The band polished the song over the next few days, teaching George Harrison a third harmony to fatten the effect. Back in the studio, with Martin perched on a wooden stool in front of the piano, they belted it out, following an arrangement John and Paul had concocted on their guitars. Engineer Norman Smith, who was standing over the mixer, did a double-take as they turned up the juice. Earlier he had spotted the lyrics on the music stand and felt his heart sink.

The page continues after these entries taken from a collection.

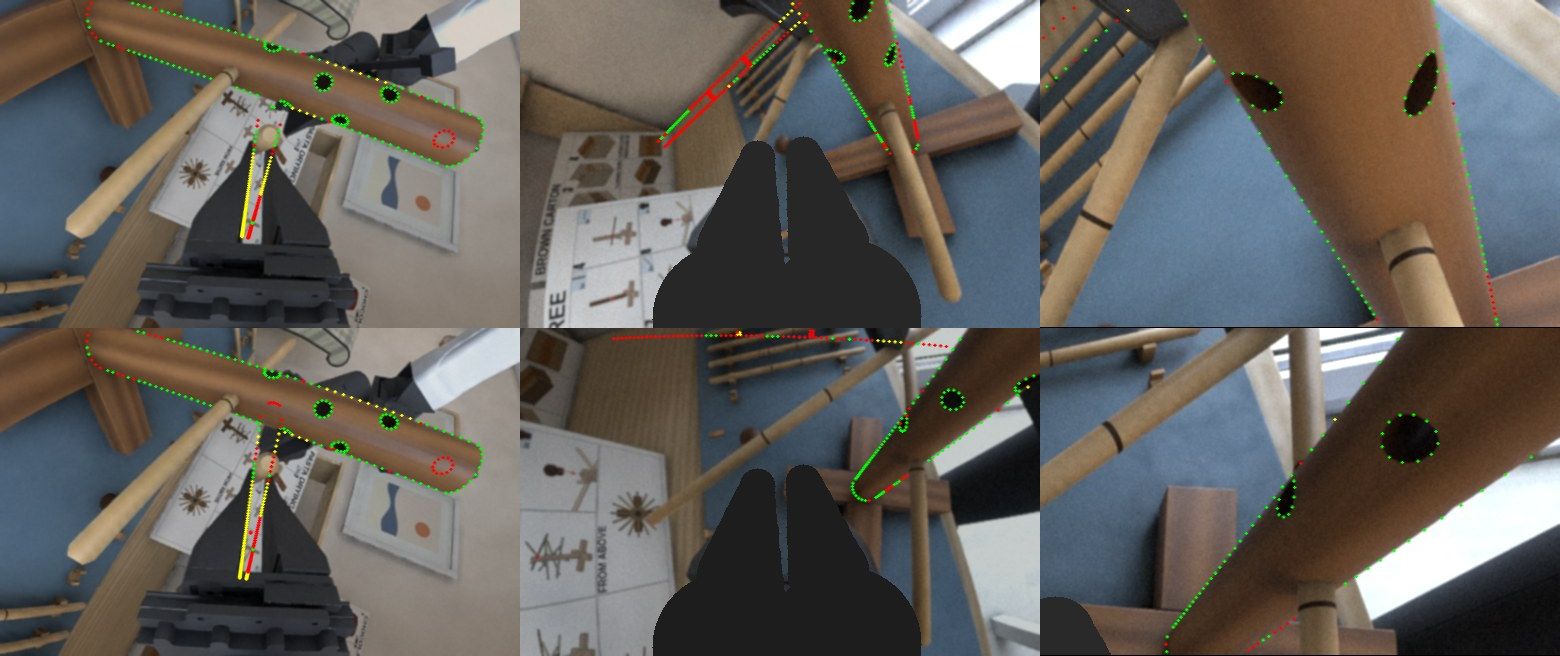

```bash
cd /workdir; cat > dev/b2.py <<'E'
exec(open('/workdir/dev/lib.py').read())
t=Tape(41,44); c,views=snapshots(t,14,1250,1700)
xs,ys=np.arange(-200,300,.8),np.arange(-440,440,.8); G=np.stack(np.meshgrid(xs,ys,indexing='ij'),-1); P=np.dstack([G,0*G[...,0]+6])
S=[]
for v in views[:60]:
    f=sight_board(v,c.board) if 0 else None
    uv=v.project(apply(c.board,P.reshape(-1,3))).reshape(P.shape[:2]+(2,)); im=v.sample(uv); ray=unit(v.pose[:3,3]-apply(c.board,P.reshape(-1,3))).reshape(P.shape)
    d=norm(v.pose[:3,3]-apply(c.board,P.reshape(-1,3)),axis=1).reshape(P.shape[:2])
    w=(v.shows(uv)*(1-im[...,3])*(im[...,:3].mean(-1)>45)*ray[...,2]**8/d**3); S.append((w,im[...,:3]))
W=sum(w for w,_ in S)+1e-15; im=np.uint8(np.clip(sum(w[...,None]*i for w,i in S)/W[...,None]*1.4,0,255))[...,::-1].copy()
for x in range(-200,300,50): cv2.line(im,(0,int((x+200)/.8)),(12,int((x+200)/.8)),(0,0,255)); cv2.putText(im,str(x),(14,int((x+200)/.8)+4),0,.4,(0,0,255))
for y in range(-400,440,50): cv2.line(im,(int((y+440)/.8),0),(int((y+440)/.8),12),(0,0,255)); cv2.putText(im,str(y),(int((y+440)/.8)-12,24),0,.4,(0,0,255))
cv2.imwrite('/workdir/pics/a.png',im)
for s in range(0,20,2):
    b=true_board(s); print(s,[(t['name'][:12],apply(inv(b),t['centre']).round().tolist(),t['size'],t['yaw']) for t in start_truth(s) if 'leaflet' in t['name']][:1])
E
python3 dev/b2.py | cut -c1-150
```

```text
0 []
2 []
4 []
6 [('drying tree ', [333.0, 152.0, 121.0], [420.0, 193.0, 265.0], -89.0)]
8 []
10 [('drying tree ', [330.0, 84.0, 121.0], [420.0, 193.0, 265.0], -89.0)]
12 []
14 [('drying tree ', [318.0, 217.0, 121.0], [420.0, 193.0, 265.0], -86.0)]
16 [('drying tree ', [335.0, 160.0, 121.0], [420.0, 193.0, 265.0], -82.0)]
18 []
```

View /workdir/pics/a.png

As he later relayed to Mark Lewisohn: “ ‘She loves you, yeah, yeah, yeah, she loves you, yeah, yeah, yeah, she loves you, yeah, yeah, yeah, yeah.’ I thought[,]
Oh my God, what a lyric!
This is going to be one that I
do not
like.”

In fact, there was something for everyone in the lyric, though nothing grabbed listeners as much as the performance. The Beatles sing “She Loves You” with such conviction and with such energy that for the brief time it lasts—considerably less than two and a half minutes—they create a groove that is not only completely irresistible but also quintessential. What the Beatles built into the song provided, for them, a perfect, lasting image: the
yeah-yeah-yeah
s and the falsetto
ooooo
s (when performing this, they shook their heads in unison, setting off rapturous shrieks from the fans) became iconic symbols. No matter how their music evolved, no matter how they experimented with complex musical textures and electronics, it is hard to think of the Beatles today without visualizing them as four grinning
mop tops positioned in that classic stage pose—the guitars riding high on their chests, drumsticks rhythmically pummeling the cymbals—singing, “And you know you should be glad:
oooooooo,
” with a decisive shake of their beautiful hair. Nothing identifies them more vividly.